Introduction to Photobiomodulation and Wavelengths of Light
The article discusses photobiomodulation (PBM), a therapeutic approach that uses light to stimulate cell function, and how it can have different effects depending on the wavelength of the light used. The authors previously examined the effects of 8 minutes of PBM by a 1064nm laser on the human forearm and found significant effects on vascular hemodynamics and cytochrome c oxidase redox activity.
Investigating the Effects of Different Wavelengths of Light on Photobiomodulation
The study aimed to investigate whether different wavelengths of lasers induced different PBM effects and whether a light-emitting diode (LED) at a similar wavelength to a laser could induce similar PBM effects.
Methodology of the Study: Two Groups of 10 Participants
The study involved two groups of 10 healthy participants who received PBM on their forearms using lasers at 800nm, 850nm, and 1064nm, as well as a LED at 810nm. A broadband near-infrared spectroscopy (bbNIRS) system was used to assess concentration changes in oxygenated hemoglobin and oxidized cytochrome c oxidase during and after PBM.
Results: Lasers at All Wavelengths Increase Hemoglobin and Cytochrome c Oxidase
The results showed that lasers at all three wavelengths enabled significant increases in oxygenated hemoglobin and oxidized cytochrome c oxidase while the 1064nm laser sustained the increases longer. The 810nm LED with a moderate irradiance induced measurable and significant rises in oxygenated hemoglobin and oxidized cytochrome c oxidase with respect to the sham stimulation on the human forearm.
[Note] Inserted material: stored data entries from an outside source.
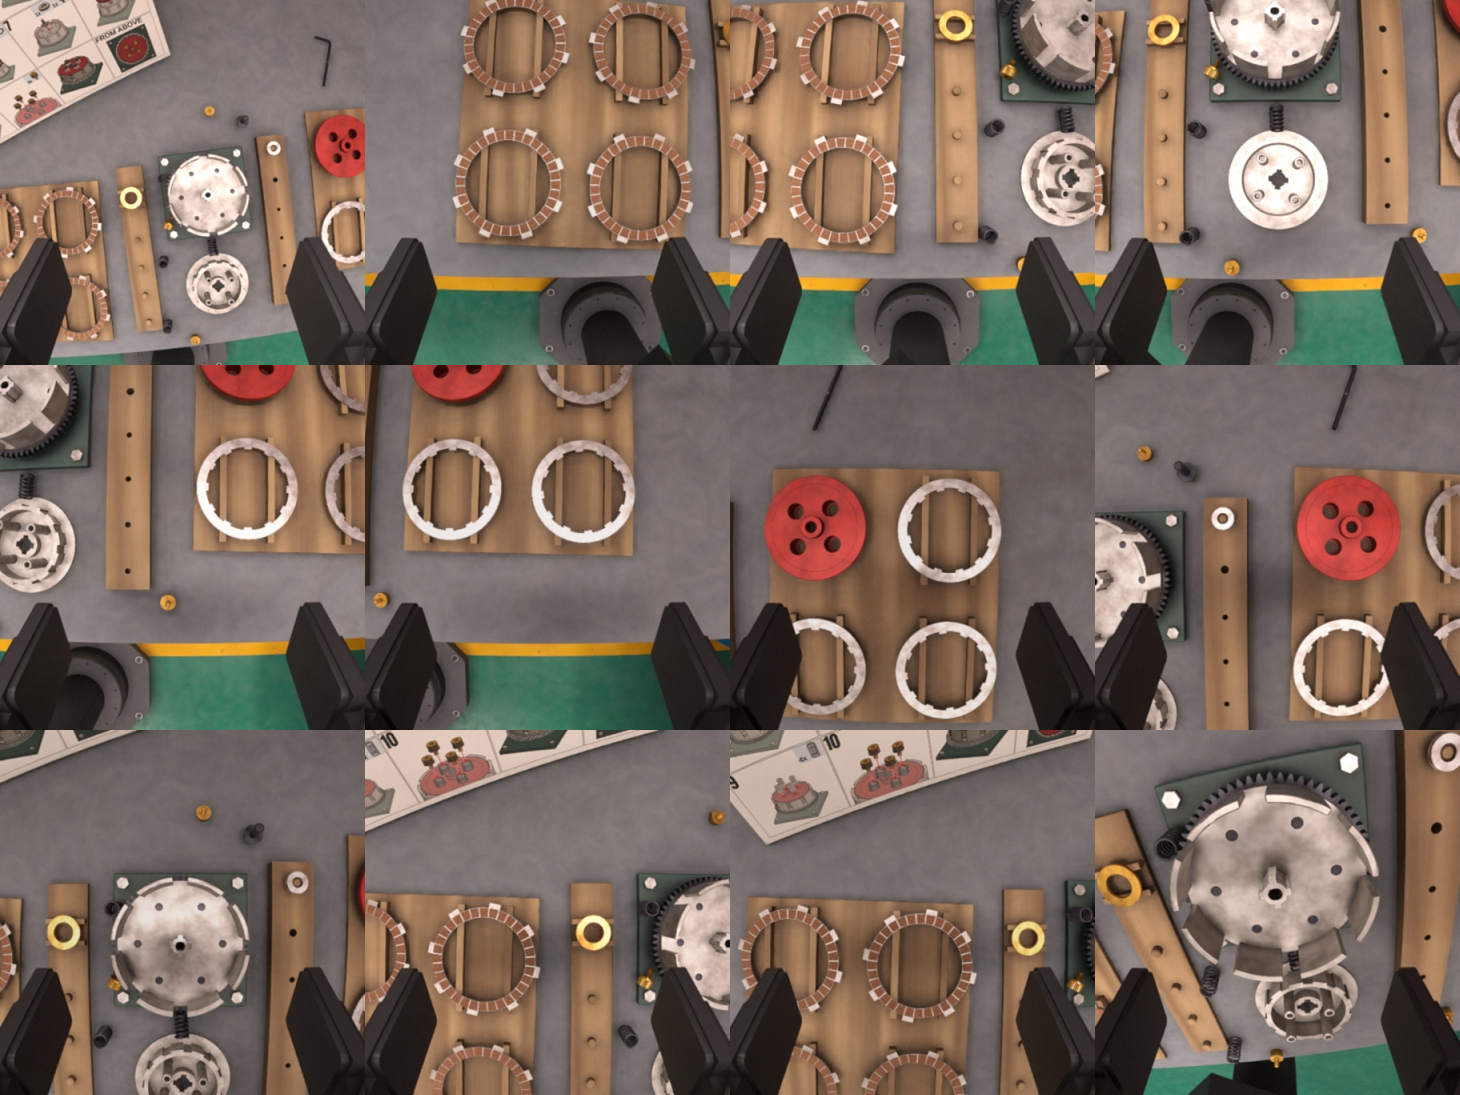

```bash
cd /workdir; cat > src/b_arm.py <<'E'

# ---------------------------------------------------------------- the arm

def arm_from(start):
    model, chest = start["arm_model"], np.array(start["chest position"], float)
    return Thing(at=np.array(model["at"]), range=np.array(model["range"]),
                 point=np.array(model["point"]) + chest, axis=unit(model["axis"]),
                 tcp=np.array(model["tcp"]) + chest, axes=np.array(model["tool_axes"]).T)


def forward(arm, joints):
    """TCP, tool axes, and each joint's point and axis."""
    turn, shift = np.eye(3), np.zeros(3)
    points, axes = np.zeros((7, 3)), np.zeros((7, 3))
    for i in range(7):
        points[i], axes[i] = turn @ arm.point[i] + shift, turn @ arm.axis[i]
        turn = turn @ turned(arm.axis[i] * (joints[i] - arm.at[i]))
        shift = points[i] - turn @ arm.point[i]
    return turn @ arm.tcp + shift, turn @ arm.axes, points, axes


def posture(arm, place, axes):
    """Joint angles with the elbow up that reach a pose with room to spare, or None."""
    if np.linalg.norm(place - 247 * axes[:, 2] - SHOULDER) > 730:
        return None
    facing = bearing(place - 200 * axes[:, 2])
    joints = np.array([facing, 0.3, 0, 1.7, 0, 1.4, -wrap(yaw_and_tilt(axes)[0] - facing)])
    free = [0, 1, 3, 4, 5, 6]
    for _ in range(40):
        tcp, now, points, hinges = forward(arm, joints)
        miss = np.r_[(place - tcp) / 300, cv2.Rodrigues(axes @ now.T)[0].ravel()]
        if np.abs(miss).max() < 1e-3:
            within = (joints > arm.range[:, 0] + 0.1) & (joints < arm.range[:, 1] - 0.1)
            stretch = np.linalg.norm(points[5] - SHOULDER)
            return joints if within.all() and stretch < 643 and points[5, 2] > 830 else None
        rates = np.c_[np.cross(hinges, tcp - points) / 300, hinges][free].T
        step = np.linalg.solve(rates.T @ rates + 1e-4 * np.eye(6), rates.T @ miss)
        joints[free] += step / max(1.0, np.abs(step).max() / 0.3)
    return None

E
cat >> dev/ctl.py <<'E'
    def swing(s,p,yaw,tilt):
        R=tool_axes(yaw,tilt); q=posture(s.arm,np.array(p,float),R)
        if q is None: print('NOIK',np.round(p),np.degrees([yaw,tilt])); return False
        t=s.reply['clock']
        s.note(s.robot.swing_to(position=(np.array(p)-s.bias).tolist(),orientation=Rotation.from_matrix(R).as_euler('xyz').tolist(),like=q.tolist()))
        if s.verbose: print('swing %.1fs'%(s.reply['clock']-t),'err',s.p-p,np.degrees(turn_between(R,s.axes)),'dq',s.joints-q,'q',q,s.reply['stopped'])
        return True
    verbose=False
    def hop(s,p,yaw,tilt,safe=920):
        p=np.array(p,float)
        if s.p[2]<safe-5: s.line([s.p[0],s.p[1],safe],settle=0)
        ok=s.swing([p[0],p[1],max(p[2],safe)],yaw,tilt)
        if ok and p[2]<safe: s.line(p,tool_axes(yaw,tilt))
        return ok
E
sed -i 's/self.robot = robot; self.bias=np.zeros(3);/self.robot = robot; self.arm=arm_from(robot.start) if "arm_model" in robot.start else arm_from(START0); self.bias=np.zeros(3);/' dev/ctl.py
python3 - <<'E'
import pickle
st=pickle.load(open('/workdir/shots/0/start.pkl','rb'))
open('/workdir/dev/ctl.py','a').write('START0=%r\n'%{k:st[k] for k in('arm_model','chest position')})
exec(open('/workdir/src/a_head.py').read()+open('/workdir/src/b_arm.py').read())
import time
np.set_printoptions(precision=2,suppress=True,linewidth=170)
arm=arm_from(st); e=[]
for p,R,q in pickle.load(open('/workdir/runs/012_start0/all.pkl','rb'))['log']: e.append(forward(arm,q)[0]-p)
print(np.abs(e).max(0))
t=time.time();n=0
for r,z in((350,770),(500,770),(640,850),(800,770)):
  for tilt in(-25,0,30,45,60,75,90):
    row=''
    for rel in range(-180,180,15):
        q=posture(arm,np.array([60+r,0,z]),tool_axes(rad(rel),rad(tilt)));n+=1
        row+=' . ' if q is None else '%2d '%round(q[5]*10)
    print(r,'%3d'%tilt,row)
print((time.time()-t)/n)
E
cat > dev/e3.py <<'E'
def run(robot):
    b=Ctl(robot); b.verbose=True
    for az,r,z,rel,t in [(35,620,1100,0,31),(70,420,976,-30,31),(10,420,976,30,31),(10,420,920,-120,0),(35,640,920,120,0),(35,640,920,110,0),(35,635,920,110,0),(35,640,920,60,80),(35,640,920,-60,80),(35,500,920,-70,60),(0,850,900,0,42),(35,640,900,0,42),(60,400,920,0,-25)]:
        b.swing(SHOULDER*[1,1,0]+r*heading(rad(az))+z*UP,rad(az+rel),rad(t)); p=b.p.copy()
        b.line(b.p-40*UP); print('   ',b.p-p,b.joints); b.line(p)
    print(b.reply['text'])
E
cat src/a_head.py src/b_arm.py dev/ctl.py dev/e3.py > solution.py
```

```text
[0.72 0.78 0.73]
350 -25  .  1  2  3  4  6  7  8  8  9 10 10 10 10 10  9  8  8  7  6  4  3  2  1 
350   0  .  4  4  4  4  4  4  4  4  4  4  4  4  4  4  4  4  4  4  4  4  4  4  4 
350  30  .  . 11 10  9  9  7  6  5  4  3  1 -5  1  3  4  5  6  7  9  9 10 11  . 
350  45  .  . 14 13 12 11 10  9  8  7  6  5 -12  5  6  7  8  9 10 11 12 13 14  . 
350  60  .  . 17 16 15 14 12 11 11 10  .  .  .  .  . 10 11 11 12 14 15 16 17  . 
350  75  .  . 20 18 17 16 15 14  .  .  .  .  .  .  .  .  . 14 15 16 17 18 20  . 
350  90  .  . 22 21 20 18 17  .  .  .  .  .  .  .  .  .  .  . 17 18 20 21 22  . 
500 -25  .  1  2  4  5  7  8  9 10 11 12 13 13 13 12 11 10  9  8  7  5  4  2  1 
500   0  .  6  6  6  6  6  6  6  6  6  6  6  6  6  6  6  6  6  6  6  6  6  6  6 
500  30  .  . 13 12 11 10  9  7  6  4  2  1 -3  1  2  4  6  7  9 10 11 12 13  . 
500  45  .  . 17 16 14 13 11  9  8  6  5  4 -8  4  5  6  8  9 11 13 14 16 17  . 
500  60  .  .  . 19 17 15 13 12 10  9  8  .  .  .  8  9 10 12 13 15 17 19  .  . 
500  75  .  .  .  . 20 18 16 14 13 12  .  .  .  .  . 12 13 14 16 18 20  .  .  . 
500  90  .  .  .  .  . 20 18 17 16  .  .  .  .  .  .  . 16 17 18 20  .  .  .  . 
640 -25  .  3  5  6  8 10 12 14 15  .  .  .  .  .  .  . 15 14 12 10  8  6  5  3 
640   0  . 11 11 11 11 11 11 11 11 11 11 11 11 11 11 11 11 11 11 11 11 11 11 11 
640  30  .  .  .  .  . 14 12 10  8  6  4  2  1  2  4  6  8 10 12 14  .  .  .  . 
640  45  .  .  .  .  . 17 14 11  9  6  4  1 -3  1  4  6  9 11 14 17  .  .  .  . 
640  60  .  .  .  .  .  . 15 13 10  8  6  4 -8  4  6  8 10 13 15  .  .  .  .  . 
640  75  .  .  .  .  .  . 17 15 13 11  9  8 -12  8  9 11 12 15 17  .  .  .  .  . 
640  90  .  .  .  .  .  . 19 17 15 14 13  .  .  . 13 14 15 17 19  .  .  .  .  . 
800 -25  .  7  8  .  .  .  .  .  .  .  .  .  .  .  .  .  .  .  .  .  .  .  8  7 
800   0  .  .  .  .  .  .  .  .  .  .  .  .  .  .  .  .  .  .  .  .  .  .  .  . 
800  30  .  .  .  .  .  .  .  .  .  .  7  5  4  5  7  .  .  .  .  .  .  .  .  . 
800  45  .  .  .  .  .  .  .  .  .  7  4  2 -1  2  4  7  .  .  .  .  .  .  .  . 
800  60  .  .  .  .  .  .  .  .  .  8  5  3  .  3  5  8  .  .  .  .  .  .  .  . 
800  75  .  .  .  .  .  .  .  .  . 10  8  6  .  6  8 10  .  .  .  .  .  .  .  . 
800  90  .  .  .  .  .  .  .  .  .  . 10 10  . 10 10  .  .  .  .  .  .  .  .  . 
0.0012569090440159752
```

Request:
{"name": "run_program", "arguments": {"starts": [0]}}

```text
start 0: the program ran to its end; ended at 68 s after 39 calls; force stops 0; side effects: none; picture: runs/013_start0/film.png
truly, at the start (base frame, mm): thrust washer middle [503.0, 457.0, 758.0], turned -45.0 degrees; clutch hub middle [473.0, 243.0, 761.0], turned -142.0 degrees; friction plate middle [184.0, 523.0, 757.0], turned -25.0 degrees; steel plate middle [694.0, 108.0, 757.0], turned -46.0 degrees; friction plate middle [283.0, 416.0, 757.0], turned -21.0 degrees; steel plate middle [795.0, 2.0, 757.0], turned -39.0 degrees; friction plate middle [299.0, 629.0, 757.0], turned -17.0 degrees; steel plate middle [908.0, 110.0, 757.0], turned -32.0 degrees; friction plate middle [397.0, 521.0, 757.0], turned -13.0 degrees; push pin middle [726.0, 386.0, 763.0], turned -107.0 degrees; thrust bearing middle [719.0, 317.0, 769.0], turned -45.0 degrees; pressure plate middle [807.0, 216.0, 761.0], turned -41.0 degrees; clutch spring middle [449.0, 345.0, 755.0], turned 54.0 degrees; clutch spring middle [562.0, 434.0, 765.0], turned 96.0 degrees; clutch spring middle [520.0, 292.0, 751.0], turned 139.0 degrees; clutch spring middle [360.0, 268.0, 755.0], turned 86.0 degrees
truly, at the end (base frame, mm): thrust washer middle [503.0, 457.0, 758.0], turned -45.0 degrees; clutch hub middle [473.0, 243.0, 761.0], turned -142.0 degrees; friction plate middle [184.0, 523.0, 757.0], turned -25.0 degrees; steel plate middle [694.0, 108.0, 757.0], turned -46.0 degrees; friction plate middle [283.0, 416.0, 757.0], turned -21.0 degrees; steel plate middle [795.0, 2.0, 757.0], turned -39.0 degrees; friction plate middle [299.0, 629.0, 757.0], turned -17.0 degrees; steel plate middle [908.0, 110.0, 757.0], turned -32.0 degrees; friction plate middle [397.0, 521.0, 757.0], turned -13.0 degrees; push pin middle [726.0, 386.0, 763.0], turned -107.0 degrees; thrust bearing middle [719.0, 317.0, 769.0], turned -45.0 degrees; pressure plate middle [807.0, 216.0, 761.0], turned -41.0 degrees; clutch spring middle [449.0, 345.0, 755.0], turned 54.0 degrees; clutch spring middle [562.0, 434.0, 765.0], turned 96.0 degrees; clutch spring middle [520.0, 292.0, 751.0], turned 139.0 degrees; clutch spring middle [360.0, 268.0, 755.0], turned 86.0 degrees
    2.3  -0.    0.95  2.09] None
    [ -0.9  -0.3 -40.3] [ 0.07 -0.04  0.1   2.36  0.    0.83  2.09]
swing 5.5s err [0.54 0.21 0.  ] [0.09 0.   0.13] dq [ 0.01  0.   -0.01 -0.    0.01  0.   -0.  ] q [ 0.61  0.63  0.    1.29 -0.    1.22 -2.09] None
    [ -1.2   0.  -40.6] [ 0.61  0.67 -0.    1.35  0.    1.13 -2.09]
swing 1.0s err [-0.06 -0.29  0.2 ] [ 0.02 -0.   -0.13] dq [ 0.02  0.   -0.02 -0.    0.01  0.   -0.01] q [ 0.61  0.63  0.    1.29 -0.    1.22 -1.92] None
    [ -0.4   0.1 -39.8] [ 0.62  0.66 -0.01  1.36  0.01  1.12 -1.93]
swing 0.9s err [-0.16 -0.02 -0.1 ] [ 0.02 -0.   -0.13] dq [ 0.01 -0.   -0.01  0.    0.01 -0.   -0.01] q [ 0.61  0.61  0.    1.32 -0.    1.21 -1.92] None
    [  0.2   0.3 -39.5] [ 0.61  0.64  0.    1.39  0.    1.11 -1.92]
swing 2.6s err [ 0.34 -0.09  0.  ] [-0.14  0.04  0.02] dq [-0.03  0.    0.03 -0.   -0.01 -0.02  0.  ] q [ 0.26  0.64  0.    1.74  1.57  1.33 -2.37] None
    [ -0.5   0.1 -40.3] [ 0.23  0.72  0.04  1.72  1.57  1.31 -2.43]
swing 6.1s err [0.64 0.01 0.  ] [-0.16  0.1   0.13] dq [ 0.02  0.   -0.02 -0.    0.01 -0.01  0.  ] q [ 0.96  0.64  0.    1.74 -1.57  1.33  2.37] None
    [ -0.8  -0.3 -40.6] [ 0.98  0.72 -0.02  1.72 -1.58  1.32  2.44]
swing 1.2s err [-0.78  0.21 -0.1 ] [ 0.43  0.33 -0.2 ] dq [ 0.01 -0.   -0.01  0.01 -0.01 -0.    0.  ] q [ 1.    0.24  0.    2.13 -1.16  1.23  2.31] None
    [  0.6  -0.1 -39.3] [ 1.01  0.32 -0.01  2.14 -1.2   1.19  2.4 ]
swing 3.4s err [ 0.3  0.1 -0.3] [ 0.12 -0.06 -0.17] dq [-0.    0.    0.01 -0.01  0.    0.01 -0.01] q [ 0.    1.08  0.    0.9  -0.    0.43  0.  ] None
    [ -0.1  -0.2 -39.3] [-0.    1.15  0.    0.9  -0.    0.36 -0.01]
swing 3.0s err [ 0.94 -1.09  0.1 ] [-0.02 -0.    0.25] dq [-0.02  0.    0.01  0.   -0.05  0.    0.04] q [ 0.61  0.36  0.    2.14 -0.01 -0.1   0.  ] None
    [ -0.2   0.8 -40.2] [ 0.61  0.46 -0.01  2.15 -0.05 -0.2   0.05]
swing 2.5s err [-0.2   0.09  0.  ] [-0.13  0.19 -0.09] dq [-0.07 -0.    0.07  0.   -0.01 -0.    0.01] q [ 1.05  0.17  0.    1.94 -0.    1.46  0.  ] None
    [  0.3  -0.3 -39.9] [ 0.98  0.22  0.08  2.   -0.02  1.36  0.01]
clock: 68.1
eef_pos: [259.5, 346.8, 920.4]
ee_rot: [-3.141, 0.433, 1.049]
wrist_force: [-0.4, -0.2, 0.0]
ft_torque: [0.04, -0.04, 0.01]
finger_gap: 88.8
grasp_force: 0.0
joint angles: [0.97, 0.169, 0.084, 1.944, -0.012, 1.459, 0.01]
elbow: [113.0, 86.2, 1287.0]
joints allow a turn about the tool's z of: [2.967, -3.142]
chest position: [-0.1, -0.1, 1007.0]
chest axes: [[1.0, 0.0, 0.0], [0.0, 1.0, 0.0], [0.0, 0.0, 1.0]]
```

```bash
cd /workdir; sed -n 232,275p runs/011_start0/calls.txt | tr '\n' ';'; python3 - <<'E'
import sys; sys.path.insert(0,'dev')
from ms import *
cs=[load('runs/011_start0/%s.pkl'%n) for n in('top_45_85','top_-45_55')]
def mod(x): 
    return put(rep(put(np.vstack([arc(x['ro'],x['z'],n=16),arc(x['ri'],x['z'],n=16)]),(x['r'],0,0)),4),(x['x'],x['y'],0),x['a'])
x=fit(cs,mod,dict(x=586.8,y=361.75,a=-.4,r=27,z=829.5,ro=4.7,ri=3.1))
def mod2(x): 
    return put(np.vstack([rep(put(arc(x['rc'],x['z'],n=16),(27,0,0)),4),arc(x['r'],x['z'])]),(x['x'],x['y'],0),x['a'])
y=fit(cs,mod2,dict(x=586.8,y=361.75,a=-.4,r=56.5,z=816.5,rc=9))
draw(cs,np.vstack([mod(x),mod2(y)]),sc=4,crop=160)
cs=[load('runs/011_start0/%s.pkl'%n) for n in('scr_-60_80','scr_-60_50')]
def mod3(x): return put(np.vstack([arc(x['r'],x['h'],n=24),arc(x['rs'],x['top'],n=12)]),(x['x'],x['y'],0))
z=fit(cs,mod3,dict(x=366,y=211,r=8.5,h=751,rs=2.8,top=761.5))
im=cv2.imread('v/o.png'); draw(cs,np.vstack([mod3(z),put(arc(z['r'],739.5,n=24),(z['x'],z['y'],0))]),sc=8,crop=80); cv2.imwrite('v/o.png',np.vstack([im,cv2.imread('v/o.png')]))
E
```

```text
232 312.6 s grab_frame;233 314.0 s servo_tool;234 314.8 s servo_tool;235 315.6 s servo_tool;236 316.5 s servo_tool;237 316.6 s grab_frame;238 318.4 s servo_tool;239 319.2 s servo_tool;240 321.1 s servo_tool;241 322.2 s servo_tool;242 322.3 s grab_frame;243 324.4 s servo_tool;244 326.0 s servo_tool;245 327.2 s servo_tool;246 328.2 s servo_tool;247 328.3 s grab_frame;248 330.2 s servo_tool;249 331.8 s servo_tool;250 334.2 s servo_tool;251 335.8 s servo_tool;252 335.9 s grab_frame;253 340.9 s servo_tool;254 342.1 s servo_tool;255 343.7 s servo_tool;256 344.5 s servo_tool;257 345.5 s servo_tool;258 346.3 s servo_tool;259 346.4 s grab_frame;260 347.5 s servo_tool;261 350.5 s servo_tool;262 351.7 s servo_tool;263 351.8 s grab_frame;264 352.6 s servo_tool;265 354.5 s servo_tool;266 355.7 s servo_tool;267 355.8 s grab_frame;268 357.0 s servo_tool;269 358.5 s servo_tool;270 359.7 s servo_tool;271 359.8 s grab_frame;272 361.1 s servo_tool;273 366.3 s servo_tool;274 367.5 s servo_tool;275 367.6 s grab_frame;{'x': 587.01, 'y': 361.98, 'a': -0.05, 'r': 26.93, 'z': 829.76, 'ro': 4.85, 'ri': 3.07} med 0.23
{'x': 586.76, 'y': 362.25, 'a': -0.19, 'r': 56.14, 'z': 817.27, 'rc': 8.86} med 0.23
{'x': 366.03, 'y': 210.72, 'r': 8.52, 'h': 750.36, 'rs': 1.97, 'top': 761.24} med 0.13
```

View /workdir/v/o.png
Conclusion: Implications for Photobiomodulation Therapies Using LEDs
In conclusion, the study demonstrates that photobiomodulation (PBM) with lasers at 800nm, 850nm, and 1064nm, as well as a LED at 810nm, can significantly increase mitochondrial redox metabolism and hemoglobin oxygenation in the human forearm.
The results suggest that the 1064nm laser may be particularly effective for sustained increases in these parameters. Future research could explore the potential therapeutic applications of PBM using different wavelengths and parameters.